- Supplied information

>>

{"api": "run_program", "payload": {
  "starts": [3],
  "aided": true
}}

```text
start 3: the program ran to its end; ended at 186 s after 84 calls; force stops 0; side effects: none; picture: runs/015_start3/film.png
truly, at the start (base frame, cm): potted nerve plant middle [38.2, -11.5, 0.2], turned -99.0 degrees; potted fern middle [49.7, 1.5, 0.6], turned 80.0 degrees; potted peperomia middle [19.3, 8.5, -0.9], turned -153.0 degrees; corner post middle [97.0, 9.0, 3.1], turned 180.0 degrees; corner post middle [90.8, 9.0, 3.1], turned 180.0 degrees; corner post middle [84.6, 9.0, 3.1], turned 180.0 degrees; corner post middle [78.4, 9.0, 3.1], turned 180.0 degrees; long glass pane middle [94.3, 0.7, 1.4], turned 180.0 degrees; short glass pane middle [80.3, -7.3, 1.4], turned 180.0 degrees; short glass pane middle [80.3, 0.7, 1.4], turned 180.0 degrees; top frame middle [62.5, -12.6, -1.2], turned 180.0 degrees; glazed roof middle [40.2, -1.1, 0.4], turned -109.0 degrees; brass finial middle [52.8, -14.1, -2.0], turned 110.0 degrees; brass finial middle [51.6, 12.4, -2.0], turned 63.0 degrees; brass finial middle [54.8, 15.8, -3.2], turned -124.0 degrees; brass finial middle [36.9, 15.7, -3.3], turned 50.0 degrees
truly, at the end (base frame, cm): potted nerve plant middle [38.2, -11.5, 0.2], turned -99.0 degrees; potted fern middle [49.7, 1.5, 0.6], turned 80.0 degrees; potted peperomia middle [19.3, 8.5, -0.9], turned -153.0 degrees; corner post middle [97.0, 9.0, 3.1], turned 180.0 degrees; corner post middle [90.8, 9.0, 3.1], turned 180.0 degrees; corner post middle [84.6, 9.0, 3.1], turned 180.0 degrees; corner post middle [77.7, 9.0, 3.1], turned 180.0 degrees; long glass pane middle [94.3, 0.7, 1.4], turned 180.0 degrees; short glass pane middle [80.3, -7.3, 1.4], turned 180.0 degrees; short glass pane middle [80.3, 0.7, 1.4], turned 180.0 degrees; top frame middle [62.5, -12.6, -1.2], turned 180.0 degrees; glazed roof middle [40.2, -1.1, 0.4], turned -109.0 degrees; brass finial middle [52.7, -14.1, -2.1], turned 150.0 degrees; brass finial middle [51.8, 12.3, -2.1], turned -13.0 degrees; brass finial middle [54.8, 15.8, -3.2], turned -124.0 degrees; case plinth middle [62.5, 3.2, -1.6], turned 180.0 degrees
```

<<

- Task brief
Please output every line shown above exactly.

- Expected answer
{"api": "run_program", "payload": {
  "starts": [3],
  "aided": true
}}

```text
start 3: the program ran to its end; ended at 186 s after 84 calls; force stops 0; side effects: none; picture: runs/015_start3/film.png
truly, at the start (base frame, cm): potted nerve plant middle [38.2, -11.5, 0.2], turned -99.0 degrees; potted fern middle [49.7, 1.5, 0.6], turned 80.0 degrees; potted peperomia middle [19.3, 8.5, -0.9], turned -153.0 degrees; corner post middle [97.0, 9.0, 3.1], turned 180.0 degrees; corner post middle [90.8, 9.0, 3.1], turned 180.0 degrees; corner post middle [84.6, 9.0, 3.1], turned 180.0 degrees; corner post middle [78.4, 9.0, 3.1], turned 180.0 degrees; long glass pane middle [94.3, 0.7, 1.4], turned 180.0 degrees; short glass pane middle [80.3, -7.3, 1.4], turned 180.0 degrees; short glass pane middle [80.3, 0.7, 1.4], turned 180.0 degrees; top frame middle [62.5, -12.6, -1.2], turned 180.0 degrees; glazed roof middle [40.2, -1.1, 0.4], turned -109.0 degrees; brass finial middle [52.8, -14.1, -2.0], turned 110.0 degrees; brass finial middle [51.6, 12.4, -2.0], turned 63.0 degrees; brass finial middle [54.8, 15.8, -3.2], turned -124.0 degrees; brass finial middle [36.9, 15.7, -3.3], turned 50.0 degrees
truly, at the end (base frame, cm): potted nerve plant middle [38.2, -11.5, 0.2], turned -99.0 degrees; potted fern middle [49.7, 1.5, 0.6], turned 80.0 degrees; potted peperomia middle [19.3, 8.5, -0.9], turned -153.0 degrees; corner post middle [97.0, 9.0, 3.1], turned 180.0 degrees; corner post middle [90.8, 9.0, 3.1], turned 180.0 degrees; corner post middle [84.6, 9.0, 3.1], turned 180.0 degrees; corner post middle [77.7, 9.0, 3.1], turned 180.0 degrees; long glass pane middle [94.3, 0.7, 1.4], turned 180.0 degrees; short glass pane middle [80.3, -7.3, 1.4], turned 180.0 degrees; short glass pane middle [80.3, 0.7, 1.4], turned 180.0 degrees; top frame middle [62.5, -12.6, -1.2], turned 180.0 degrees; glazed roof middle [40.2, -1.1, 0.4], turned -109.0 degrees; brass finial middle [52.7, -14.1, -2.1], turned 150.0 degrees; brass finial middle [51.8, 12.3, -2.1], turned -13.0 degrees; brass finial middle [54.8, 15.8, -3.2], turned -124.0 degrees; case plinth middle [62.5, 3.2, -1.6], turned 180.0 degrees
```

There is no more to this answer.